This is not what anyone has said. If anyone here is being dogmatic, it is you, because you cling to your alternate way of viewing the world, yet you have not one shred of evidence to back it up. When it comes to leading a fulfilling life, I daresay your fluffy spritualist approach is as good as any other, but when it comes to understanding the world around us, science beats it hands down.
That’s probably because you do not really understand what science actually is.
In the realm of trying to understand and explain the world and the universe that we observe around us, science is the only approach that makes sense. You cannot know anything unless you have a means of verifying it. Comparison of what we think we know with reality (i.e. science) is the only way that gives us this objective verification.
So, when we say that science does not have all the answers, we mean it.
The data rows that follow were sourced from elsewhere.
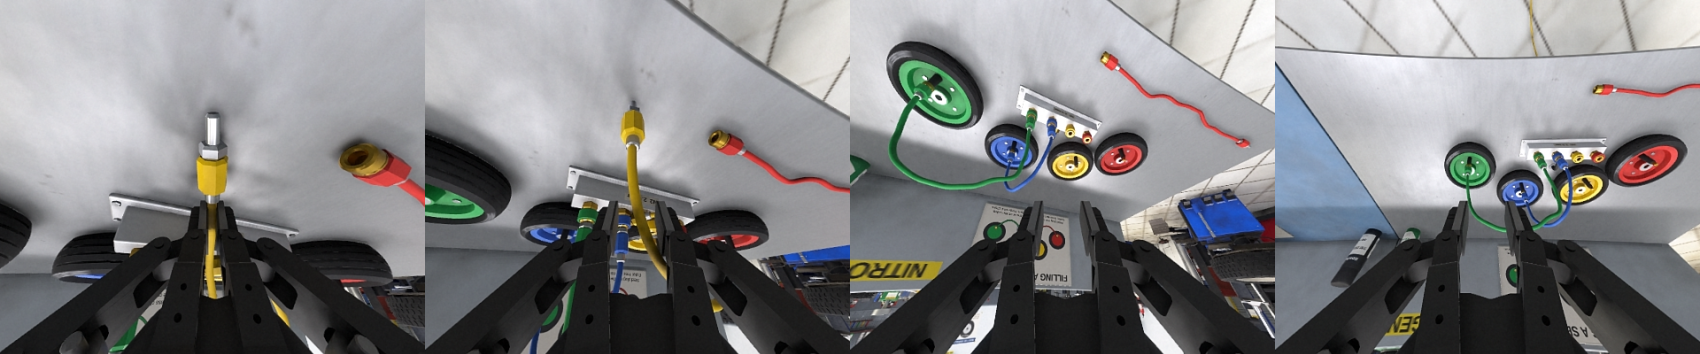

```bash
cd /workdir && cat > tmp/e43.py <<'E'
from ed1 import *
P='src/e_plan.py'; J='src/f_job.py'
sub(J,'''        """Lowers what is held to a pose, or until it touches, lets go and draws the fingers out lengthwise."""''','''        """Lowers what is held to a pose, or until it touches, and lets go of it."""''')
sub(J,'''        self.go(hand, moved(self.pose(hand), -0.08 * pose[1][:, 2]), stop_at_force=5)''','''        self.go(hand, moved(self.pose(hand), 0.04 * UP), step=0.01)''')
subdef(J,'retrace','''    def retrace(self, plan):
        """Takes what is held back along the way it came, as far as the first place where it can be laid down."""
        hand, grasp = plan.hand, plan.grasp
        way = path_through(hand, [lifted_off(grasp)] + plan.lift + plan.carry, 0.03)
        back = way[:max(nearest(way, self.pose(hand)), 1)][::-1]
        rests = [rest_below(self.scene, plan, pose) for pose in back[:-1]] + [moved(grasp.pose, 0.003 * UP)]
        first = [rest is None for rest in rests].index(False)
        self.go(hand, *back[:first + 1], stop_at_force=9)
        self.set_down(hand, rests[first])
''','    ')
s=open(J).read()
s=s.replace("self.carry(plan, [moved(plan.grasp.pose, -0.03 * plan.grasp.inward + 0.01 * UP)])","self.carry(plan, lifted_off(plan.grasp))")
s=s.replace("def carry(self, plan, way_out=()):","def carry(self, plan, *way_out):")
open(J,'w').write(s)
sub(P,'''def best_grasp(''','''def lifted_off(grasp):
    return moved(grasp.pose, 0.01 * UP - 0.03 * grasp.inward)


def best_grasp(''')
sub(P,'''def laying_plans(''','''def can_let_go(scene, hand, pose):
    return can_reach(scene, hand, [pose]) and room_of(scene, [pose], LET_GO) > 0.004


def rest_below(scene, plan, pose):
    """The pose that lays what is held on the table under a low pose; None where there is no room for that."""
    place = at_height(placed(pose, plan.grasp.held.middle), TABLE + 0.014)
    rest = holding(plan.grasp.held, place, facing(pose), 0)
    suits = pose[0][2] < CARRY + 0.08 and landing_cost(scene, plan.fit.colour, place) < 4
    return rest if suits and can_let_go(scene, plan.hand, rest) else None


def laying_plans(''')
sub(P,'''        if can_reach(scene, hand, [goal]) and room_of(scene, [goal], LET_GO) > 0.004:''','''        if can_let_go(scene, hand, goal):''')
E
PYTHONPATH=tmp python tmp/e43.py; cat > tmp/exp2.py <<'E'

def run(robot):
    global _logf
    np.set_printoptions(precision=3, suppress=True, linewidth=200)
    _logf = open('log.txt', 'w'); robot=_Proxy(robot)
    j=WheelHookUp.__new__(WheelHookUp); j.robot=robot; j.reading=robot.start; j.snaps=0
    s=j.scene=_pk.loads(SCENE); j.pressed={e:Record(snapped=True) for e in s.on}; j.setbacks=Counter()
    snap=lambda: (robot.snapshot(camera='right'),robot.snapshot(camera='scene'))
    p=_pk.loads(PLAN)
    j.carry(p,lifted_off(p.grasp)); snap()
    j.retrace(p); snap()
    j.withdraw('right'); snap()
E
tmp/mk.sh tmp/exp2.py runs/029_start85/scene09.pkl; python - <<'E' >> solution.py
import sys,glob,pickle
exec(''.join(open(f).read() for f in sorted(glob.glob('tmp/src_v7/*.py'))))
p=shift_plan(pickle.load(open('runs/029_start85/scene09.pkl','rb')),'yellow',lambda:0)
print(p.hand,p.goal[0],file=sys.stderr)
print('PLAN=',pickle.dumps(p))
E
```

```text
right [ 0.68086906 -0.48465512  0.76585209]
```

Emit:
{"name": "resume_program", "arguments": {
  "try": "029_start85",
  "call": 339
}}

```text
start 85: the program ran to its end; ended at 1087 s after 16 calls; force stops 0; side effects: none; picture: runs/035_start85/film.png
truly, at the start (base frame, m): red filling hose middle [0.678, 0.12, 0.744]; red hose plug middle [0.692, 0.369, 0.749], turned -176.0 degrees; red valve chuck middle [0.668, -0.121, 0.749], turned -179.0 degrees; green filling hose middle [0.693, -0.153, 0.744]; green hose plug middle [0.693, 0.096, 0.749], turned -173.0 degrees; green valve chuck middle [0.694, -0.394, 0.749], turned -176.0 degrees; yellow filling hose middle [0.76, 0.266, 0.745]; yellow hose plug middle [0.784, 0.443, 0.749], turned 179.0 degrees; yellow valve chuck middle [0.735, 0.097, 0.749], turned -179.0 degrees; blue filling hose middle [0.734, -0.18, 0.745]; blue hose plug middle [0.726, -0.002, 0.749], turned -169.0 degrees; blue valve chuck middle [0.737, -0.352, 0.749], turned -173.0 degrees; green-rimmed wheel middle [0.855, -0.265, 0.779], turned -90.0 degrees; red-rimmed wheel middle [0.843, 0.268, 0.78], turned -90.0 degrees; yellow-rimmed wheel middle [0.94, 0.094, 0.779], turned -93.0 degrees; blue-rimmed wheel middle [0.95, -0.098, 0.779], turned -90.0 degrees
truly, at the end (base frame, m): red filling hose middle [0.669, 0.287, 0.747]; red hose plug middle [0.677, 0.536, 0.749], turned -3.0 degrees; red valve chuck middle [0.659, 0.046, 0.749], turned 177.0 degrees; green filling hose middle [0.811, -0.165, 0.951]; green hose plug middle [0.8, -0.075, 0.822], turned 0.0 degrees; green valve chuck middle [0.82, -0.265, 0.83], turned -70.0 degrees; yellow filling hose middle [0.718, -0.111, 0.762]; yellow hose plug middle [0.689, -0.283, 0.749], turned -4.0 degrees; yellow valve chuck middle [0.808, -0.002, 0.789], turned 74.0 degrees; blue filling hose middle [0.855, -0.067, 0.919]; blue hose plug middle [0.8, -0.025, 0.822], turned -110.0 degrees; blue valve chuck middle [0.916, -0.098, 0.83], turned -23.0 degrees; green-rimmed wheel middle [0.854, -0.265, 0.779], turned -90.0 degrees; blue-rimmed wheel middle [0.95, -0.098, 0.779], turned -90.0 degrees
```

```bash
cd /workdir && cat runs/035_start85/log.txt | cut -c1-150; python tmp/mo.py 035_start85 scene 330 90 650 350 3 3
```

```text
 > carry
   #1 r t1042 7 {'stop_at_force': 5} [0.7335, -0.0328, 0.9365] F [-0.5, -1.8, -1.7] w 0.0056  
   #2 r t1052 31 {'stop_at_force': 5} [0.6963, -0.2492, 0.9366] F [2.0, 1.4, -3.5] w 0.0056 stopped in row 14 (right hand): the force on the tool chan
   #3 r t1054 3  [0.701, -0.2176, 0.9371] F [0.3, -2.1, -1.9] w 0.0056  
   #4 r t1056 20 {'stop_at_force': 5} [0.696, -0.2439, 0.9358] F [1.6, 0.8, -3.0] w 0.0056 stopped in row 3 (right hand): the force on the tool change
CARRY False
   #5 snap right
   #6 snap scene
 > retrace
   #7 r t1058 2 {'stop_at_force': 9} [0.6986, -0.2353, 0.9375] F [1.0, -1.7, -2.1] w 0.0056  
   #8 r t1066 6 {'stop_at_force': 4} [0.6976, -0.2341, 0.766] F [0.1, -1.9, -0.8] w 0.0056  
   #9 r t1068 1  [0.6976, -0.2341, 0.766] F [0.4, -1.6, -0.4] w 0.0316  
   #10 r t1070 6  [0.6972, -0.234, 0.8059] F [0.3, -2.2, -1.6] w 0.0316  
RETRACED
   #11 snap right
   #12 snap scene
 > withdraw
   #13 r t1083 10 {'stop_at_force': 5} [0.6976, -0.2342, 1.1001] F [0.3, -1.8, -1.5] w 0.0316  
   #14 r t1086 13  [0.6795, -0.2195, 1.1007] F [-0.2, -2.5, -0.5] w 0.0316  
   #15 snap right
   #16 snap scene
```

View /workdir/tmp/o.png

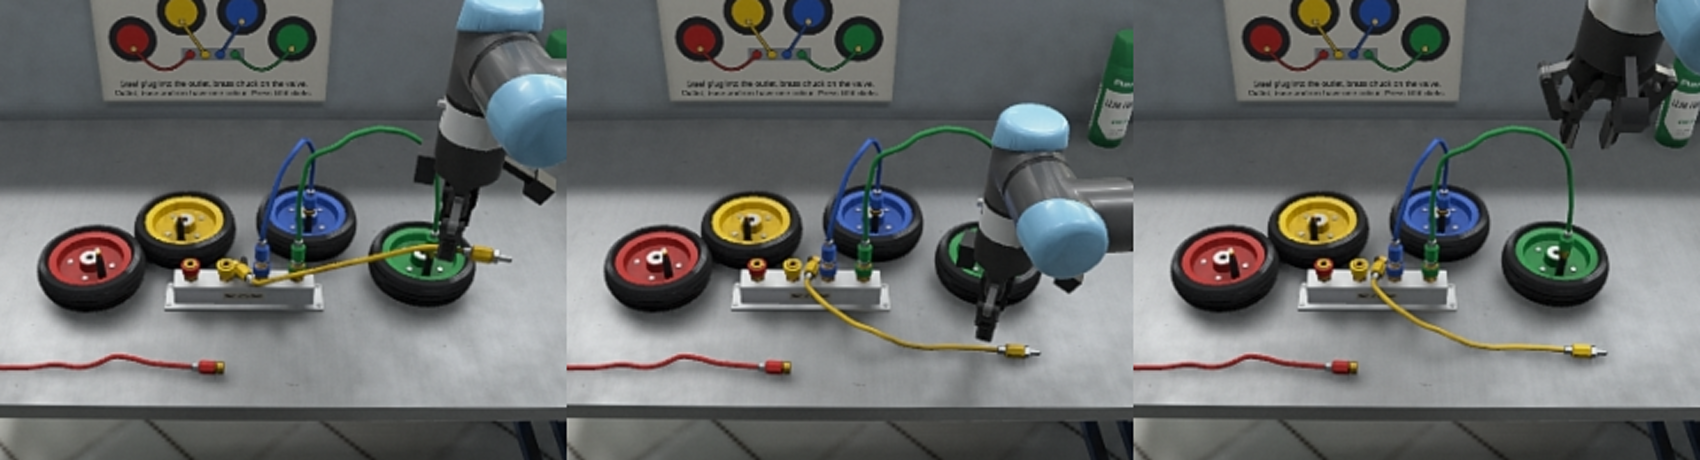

There are many fields of active research where scientists are pursuing some very hard questions.
OTOH, when we dismiss any other method of explaining the universe, we can legitimately do this because any methodology that compares theorising against the way reality actually behaves is a part of science. And any methodology that does not compare its theorising or speculation against reality is doomed to, at the very best, perpetual uncertainty, but more typically, failure. The arguments proposed to support ID have been shown to be both illogical and at odds with reality as we find it.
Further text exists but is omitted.